Are most homosexuals 'indifferent' to gay marriage?

8 June 2012

With the Home Office's 'Equal Civil Marriage' consultation set to close next week, two newspapers today reported on the latest opinion poll to probe the views of the public:

Daily Mail: "Most homosexuals indifferent to David Cameron's drive for gay marriage: Only a quarter would wed if law changes"

Daily Telegraph: "Gay marriage: poll suggests doubts in gay community"

As the headlines would suggest, this is not an ordinary poll. The polling organisation ComRes conducted an online poll on behalf of Catholic Voices in which they sampled 541 respondents who defined themselves as gay, lesbian, bisexual or 'other'. This was filtered down from over 10,000 initial respondents.

For this reason, it isn't strictly correct for either paper to reference gays or homosexuals alone. In fact 40 per cent of the 541 sample identified as 'bisexual'.

Catholic Voices are transparent about the methodology and point out that the sample size means the 'margin of error' for this sample is 4.21 percentage points - in other words we can be reasonably confident that the conclusions of the poll accurately reflect the population (estimated at around 700,000 LGBT people) within this margin.

But does the poll show indifference in the LGBT community?

The Daily Mail provides as evidence for their headline the poll's finding that "fewer than four in ten [believe] it is a priority for their community". Hence, everyone else should be considered 'indifferent'.

Indeed, 39 per cent of respondents agreed that 'redefining' marriage was a priority:

However another question in the poll, which the Mail does not mention in its piece, asked respondents whether extending marriage to same-sex couples was important to them. Here, just over half of the respondents said this view held true for them:

So the people sampled appear to hold different views of how important they feel the extension of marriage is and how they see others like them viewing the same issue. 

However it should be pointed out that there are problems with comparing these questions to one another. For instance, the first uses the term "redefining" as a descriptor of the policy change, whereas the second uses "extended" in the same way. Both could be considered loaded terms that could swing opinion in either direction.

So the Mail's headline represents, at best, a selective interpretation of the ComRes poll.

This is not to say however that there are no 'doubts' in the LGBT community exposed by the poll, as the Telegraph suggests in its report. It points out that a quarter of respondents felt there was 'no need' to redefine marriage due to Civil Partnerships offering the same rights.
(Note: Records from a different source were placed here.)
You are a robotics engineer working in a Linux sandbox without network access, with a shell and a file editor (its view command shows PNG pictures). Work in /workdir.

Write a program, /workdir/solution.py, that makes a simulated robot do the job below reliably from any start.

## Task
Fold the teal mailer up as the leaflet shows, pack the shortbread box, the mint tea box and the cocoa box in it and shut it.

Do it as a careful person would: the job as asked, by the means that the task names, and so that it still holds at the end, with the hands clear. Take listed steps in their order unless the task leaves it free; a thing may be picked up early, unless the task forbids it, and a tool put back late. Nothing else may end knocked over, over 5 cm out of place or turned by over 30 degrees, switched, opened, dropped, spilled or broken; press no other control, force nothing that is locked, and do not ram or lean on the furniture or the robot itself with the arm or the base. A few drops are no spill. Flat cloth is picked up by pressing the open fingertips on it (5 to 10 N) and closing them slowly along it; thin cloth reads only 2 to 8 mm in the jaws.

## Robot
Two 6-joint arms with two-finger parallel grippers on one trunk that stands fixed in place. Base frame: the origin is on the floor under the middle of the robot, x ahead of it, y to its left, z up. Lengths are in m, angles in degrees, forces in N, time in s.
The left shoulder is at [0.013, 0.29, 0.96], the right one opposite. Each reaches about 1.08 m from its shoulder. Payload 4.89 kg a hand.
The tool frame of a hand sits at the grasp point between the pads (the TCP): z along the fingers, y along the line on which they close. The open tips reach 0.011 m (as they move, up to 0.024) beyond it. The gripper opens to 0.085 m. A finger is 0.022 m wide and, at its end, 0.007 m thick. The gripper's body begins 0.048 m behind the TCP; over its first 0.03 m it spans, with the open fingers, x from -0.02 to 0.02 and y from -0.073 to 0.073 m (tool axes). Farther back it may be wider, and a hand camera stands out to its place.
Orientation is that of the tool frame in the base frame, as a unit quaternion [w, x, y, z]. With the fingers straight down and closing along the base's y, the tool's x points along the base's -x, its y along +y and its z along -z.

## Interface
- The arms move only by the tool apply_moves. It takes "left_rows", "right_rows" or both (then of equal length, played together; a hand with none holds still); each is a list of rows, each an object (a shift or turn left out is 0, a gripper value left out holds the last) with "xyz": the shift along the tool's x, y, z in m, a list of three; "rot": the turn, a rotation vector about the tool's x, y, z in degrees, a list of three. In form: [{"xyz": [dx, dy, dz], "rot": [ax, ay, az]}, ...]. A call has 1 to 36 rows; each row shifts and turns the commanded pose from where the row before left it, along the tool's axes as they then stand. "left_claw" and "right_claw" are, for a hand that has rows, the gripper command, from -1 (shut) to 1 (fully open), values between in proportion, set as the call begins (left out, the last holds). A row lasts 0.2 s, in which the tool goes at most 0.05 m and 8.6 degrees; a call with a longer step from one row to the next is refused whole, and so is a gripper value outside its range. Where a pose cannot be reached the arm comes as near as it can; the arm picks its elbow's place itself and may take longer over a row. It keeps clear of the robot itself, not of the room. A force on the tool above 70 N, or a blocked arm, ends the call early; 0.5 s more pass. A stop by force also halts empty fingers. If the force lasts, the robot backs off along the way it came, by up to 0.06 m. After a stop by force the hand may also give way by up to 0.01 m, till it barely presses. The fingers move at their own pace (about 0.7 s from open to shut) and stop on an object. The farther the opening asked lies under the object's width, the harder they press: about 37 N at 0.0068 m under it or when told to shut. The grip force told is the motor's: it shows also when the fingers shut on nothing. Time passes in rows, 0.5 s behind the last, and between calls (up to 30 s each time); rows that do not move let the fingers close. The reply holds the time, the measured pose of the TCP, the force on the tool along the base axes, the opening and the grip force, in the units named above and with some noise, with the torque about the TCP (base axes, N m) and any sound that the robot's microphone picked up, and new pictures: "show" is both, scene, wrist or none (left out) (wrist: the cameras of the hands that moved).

While nearly half disagreed with this statement, the Telegraph's 'doubts' are a valid interpretation of the findings. The assumption behind this is that we would expect a greater proportion of those responding to disagree outright with the statement.

However, ask the same group of people whether they feel marriage should only be between a man and a woman and stronger support for same-sex marriage emerges than implied by the previous question:

So the 'doubts' referred to by the Telegraph as far as the 'no need' question is concerned seem much smaller when a different question is used as evidence.

The claim that most homosexuals are indifferent to gay marriage is arguable since there are other questions from the same poll used by the Mail which appear to contradict the point. While it is true that a minority see it as a 'priority' in their community, half do feel it is important for them.

Meanwhile, the claim from the Telegraph that there are 'doubts' in the LGBT community is more plausible. However, even these doubts can be diluted with a careful choice of questioning.

Full Fact found last week that the wording of a polling question affects conclusions of how strong public support for the monarchy is. It would seem that the case is no different for the LGBT community's views on same-sex marriage.